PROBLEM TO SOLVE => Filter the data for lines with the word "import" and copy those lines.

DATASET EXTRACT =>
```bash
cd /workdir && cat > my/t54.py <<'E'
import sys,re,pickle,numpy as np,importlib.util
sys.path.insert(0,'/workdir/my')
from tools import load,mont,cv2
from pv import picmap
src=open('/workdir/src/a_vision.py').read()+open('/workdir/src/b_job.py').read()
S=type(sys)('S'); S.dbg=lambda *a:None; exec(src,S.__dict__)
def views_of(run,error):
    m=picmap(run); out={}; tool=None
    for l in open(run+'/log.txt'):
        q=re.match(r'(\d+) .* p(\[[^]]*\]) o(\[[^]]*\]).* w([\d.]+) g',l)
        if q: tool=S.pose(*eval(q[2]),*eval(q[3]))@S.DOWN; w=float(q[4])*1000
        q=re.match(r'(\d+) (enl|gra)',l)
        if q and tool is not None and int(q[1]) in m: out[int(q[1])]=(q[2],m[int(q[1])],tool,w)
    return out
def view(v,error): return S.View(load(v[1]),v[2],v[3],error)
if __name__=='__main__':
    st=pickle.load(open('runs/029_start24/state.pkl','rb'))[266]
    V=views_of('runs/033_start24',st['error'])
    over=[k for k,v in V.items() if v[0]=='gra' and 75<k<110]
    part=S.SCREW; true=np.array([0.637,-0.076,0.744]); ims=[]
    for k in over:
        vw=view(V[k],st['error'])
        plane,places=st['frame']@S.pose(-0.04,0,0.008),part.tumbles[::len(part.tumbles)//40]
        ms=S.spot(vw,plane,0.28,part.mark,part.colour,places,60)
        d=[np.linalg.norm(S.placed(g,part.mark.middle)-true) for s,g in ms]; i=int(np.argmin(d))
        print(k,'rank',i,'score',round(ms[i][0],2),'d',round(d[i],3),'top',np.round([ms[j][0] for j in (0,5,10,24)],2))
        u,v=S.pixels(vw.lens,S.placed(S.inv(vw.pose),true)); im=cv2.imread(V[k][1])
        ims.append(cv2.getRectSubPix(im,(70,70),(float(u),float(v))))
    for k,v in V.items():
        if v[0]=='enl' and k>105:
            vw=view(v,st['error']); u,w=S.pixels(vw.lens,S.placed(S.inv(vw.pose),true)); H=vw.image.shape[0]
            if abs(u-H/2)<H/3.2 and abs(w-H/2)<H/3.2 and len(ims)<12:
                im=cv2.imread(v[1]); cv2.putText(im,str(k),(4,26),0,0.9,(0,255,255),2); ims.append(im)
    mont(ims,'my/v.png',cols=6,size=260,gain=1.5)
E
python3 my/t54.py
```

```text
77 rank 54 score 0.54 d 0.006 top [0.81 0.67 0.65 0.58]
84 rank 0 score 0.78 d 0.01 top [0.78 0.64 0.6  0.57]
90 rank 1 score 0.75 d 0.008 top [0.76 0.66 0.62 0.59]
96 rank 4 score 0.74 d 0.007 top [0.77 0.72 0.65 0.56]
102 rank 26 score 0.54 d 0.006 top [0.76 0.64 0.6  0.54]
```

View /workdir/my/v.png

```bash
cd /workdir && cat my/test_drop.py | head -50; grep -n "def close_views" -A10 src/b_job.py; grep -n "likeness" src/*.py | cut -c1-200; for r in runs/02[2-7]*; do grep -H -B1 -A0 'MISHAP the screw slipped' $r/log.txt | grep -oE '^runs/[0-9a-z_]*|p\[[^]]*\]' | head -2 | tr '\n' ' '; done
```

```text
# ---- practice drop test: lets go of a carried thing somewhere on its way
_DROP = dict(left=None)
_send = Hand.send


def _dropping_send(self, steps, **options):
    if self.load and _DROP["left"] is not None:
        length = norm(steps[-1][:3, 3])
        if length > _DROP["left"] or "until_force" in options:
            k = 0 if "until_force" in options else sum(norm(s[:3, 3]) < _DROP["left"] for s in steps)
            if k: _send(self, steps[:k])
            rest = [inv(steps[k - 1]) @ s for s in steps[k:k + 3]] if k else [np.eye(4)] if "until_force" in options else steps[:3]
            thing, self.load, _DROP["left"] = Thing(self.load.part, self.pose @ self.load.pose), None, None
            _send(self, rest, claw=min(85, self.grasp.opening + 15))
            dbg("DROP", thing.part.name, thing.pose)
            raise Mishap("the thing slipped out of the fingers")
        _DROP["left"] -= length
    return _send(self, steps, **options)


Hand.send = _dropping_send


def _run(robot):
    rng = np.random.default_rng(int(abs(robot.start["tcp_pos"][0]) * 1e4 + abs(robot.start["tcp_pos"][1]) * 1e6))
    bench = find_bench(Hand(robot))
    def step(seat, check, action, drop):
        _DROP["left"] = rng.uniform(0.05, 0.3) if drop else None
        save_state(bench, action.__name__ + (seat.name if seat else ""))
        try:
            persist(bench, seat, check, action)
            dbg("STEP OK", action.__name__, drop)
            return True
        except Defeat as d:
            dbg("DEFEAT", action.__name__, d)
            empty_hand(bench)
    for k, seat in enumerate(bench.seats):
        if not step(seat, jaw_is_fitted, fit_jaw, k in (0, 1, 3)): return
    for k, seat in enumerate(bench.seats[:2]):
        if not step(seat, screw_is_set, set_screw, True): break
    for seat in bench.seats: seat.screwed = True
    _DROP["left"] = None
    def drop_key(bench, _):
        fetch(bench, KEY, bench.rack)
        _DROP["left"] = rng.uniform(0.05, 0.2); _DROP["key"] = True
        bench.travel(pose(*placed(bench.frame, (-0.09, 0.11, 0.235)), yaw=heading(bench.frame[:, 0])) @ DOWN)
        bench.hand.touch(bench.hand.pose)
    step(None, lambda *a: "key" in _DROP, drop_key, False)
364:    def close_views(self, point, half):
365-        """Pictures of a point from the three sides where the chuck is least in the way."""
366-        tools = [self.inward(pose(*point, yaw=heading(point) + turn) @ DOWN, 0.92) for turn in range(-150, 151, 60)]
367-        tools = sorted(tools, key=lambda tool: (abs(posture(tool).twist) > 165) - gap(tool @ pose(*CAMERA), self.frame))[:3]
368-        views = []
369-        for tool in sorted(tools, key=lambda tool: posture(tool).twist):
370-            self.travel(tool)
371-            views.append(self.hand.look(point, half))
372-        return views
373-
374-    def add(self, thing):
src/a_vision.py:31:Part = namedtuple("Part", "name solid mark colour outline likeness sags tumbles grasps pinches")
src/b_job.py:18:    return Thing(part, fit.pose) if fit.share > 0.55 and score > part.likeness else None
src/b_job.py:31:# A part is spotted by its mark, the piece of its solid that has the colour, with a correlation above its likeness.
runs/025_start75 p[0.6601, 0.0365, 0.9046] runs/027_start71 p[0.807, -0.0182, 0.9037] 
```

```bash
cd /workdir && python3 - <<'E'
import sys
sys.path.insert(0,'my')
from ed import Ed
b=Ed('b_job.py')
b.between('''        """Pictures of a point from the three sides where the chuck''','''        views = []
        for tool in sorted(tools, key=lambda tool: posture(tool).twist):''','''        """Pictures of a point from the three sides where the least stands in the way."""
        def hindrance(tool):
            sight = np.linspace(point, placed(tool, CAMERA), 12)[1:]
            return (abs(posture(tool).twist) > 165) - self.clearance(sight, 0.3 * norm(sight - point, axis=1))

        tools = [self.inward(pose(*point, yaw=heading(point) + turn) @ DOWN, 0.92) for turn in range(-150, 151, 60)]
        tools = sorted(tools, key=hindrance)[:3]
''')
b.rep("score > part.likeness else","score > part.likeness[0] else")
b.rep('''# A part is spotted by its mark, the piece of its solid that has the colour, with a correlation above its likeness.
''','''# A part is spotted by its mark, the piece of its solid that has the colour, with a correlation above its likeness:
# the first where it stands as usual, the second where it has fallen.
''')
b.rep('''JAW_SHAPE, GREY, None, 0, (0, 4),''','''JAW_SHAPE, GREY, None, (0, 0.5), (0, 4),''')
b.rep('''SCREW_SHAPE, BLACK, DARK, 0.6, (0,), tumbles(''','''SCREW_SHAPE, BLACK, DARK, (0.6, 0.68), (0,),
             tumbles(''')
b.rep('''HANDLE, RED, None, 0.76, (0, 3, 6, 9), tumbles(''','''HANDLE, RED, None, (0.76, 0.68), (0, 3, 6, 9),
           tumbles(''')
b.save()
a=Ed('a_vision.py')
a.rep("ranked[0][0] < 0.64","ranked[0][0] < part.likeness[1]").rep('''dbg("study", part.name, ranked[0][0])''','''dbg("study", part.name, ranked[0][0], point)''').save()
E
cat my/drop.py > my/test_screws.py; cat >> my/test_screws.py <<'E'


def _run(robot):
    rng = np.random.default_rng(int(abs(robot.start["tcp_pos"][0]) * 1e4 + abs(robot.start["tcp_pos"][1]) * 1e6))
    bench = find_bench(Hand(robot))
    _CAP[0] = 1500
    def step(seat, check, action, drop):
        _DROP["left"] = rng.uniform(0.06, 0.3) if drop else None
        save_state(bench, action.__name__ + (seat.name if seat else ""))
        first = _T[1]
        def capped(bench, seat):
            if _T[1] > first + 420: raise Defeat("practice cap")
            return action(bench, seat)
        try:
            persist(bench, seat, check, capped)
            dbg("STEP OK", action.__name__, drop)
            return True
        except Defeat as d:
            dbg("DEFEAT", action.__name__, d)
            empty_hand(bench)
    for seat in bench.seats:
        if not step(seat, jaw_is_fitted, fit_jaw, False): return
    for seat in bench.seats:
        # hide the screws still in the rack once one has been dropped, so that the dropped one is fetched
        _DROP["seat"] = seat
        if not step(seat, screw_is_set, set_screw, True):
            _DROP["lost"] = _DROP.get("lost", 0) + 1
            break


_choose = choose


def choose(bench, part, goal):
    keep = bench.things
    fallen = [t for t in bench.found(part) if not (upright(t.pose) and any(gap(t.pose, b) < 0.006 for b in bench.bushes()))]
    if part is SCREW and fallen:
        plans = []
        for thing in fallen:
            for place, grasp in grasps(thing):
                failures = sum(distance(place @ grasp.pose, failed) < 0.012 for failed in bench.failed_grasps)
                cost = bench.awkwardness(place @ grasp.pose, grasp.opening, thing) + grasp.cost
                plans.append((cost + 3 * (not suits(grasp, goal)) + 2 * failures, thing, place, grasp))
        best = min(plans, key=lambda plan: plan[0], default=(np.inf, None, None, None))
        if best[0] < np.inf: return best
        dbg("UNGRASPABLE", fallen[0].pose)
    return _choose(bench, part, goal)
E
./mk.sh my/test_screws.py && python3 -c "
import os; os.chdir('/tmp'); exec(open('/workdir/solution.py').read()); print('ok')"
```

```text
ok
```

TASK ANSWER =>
import sys,re,pickle,numpy as np,importlib.util
from tools import load,mont,cv2
from pv import picmap
import sys
from ed import Ed
import os; os.chdir('/tmp'); exec(open('/workdir/solution.py').read()); print('ok')"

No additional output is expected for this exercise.